Amazon seeks to become the seventh American company to eclipse $500 million in market value even though revenue has not grown nearly as fast., the world's largest online retailer founded in 1994 by Jeffrey Bezos, is poised to become only the seventh company in American business history to achieve a market capitalization of $500 billion.  Microsoft was the first in 1999 followed by Cisco Systems, Intel and General Electric a year later.  More recently, Exxon Mobil and Apple have manged to surpassed the lofty milestone. As of June 30, 2017 Amazon's market cap stood at $463 billion.

Market capitalization, which is a company's stock price multiplied by total outstanding shares, is an important measurment that represents the market valuation of a company.  When compared to revenue, a major indicator of size, the market cap tells you how a company stacks up in the eyes of investors as, theoretically, a company's market valuation should be in proportion to its size. 

If Amazon reaches the $500 billion mark it will have achieved the milestone with about the same amount of sales revenue as Apple when it reached that milestone in 2012 but much less than Exxon Mobil who made it in 2007.  In 2016, Amazon had a market cap of $334 billion as of June 30th and sales of $136 billion for a market cap-to-revenue ratio of 2.34.  By comparison, Apple broke the barrior with sales revenue of $156 billion and Exxon Mobil's 2007 sales were $405 billion.

In 2006, Amazon's market valuation was only slightly higher than its sales revenue as the company registered a market cap to revenue ratio of 1.13.  In the years that followed, however, Amazon's market cap to revenue ratio steadily climbed to a level of 1.75 in 2014.  In the past three years, Amazon's market valuation has really soared climbing from $203 billion in mid-2015 to $463 billion by mid 2017 much higher than revenue, as the accompanying graph illustrates.

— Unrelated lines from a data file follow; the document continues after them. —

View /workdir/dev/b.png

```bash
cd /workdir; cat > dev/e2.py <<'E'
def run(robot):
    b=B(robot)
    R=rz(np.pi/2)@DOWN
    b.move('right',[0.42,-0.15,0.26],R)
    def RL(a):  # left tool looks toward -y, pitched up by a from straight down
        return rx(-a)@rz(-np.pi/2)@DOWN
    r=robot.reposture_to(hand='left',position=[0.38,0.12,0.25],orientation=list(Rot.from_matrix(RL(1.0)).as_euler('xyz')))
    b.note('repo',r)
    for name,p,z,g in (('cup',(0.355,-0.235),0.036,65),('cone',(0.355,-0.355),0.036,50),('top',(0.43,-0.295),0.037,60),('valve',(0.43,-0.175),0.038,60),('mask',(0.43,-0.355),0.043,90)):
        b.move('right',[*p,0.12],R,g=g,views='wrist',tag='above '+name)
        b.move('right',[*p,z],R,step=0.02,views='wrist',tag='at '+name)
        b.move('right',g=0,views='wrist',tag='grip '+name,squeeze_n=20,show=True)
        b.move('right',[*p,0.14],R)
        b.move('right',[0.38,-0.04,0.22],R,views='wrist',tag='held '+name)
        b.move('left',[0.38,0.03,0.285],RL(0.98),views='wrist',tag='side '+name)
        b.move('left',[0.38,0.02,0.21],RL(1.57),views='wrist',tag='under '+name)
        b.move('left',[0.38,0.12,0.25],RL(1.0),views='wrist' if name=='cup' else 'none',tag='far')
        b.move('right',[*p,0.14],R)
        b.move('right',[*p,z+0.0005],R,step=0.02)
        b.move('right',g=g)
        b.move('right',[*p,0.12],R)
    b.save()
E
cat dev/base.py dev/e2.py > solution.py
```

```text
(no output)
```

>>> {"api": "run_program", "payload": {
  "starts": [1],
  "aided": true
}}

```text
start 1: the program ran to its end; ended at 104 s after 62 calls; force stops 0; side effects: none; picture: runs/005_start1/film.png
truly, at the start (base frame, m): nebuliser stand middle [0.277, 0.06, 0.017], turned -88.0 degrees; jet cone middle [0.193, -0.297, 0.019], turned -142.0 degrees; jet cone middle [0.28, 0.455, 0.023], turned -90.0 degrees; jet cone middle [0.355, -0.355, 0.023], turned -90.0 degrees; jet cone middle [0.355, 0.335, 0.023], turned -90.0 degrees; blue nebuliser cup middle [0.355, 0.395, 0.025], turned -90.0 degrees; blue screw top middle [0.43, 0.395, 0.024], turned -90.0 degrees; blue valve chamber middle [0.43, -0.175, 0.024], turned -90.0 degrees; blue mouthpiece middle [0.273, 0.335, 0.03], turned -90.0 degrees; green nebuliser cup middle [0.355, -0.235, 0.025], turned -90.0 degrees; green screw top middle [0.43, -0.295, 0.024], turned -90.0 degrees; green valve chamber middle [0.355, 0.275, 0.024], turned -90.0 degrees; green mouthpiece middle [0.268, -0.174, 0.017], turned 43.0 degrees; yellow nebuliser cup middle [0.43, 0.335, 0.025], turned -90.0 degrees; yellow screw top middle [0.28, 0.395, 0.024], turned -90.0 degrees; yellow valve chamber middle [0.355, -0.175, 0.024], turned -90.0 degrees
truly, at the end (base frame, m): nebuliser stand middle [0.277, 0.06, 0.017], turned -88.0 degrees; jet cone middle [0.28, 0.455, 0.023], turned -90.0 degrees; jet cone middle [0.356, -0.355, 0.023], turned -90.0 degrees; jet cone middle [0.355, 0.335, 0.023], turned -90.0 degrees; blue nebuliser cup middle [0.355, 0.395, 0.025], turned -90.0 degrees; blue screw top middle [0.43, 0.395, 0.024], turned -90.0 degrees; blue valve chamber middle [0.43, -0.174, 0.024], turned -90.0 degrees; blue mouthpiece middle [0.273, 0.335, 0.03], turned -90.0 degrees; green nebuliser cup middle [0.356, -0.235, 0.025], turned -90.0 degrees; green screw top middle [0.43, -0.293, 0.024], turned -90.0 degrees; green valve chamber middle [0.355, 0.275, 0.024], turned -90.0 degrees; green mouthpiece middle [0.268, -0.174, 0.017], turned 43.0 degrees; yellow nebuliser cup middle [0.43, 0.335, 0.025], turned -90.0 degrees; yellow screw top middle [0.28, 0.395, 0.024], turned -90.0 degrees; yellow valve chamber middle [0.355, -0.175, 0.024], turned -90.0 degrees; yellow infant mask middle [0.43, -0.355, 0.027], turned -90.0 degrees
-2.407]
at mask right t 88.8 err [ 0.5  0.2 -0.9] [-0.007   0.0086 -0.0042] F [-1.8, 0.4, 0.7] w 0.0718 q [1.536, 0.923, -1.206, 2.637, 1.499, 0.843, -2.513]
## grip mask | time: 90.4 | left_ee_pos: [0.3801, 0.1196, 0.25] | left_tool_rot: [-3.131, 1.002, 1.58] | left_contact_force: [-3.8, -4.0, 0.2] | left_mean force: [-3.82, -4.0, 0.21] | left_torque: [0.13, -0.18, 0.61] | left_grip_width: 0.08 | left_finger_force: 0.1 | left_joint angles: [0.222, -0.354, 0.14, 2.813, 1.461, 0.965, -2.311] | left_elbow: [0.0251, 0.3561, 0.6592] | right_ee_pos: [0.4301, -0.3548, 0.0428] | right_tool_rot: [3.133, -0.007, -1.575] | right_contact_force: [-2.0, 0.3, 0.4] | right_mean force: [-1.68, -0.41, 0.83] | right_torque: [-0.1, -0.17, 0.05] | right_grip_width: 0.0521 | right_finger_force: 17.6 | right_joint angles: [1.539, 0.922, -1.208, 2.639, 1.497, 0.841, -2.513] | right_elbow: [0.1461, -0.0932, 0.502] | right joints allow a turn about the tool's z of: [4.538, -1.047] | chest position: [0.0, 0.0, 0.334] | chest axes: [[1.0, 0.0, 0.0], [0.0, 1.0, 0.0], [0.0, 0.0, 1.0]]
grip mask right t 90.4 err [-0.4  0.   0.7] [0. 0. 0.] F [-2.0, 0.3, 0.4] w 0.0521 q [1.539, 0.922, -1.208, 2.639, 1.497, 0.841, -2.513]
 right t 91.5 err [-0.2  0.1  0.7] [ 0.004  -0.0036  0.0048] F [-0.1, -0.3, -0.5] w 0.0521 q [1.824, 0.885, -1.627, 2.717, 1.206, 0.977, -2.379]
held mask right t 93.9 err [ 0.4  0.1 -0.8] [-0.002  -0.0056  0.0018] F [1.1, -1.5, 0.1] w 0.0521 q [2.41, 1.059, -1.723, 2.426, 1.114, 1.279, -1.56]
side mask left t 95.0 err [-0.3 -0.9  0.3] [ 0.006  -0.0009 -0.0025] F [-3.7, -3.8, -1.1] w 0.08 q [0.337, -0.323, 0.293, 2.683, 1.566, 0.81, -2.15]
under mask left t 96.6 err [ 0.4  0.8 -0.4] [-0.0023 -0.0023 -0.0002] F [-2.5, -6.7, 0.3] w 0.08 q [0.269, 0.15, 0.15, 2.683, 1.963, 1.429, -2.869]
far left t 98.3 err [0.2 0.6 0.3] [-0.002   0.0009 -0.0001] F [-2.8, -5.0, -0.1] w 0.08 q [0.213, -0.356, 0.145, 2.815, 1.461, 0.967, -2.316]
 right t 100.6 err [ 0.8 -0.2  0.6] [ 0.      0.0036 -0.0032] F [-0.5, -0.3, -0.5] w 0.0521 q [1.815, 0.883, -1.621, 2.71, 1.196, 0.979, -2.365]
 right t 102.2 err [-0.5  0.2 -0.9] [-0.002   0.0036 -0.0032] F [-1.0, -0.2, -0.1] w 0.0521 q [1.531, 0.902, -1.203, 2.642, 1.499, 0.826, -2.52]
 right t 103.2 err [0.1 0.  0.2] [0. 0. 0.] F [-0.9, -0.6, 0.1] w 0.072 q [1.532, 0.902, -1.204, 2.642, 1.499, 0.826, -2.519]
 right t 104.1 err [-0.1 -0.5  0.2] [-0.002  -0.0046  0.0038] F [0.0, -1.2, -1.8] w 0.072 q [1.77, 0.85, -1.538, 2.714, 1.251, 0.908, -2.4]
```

Reaching a market cap of half of trillion dollars is an astonishing feat for a company that started out as an online bookseller with very little assets, huge double-digit losses and what many considered a questionable strategy.  But since the beginning, investors have flocked in record numbers to the company that keeps finding new ways to generate revenue.  As Bezos himself said in a Wall Street Journal article in 1997, "our investors support our strategy." 

Investor Guided

Indeed, from the very beginning, Amazon has been an investor guided company.  Historically, most companies have focused on generating sales and profits before concerning themselves with the often fickle world of investors. Amazon did just the opposite.  Bezos, a former Wall Street computer wiz, actively sought investment capital early on taking Amazon public only three yeas after its founding.  Then, rather than use sales and profits to generate equity capital, he used equity capital to generate sales but no profits. 

In 1996, Amazon had sales of $16 million with a loss of $5.8 million or 36.9 percent.  In May of the following year, the company went public by listing on the Nasdaq with an initial public offering (IPO) that raised $660 million.  By the end of 1997, Amazon's sales had reached $148 million, an 841 percent increase from the previous year.  It's loss narrowed but was still high at 18.7 percent.  More signficantly, the company's market cap was 4.06 times annual revenue. 

One reason for the high market valuation compared to revenue was a throng of investment analysts who quickly became enchanted with the online retailer.  "This company is a very effective retailer of books and audio tapes," said Les Levi, a telecommunications analyst at Chase Securities in May 1998.  But none were bigger than Lise Buyer, an analyst at Deutsche Morgan Grenfell.  "They're already down the learning curve.  Now, they're entering the realm of music, which is a great strategy."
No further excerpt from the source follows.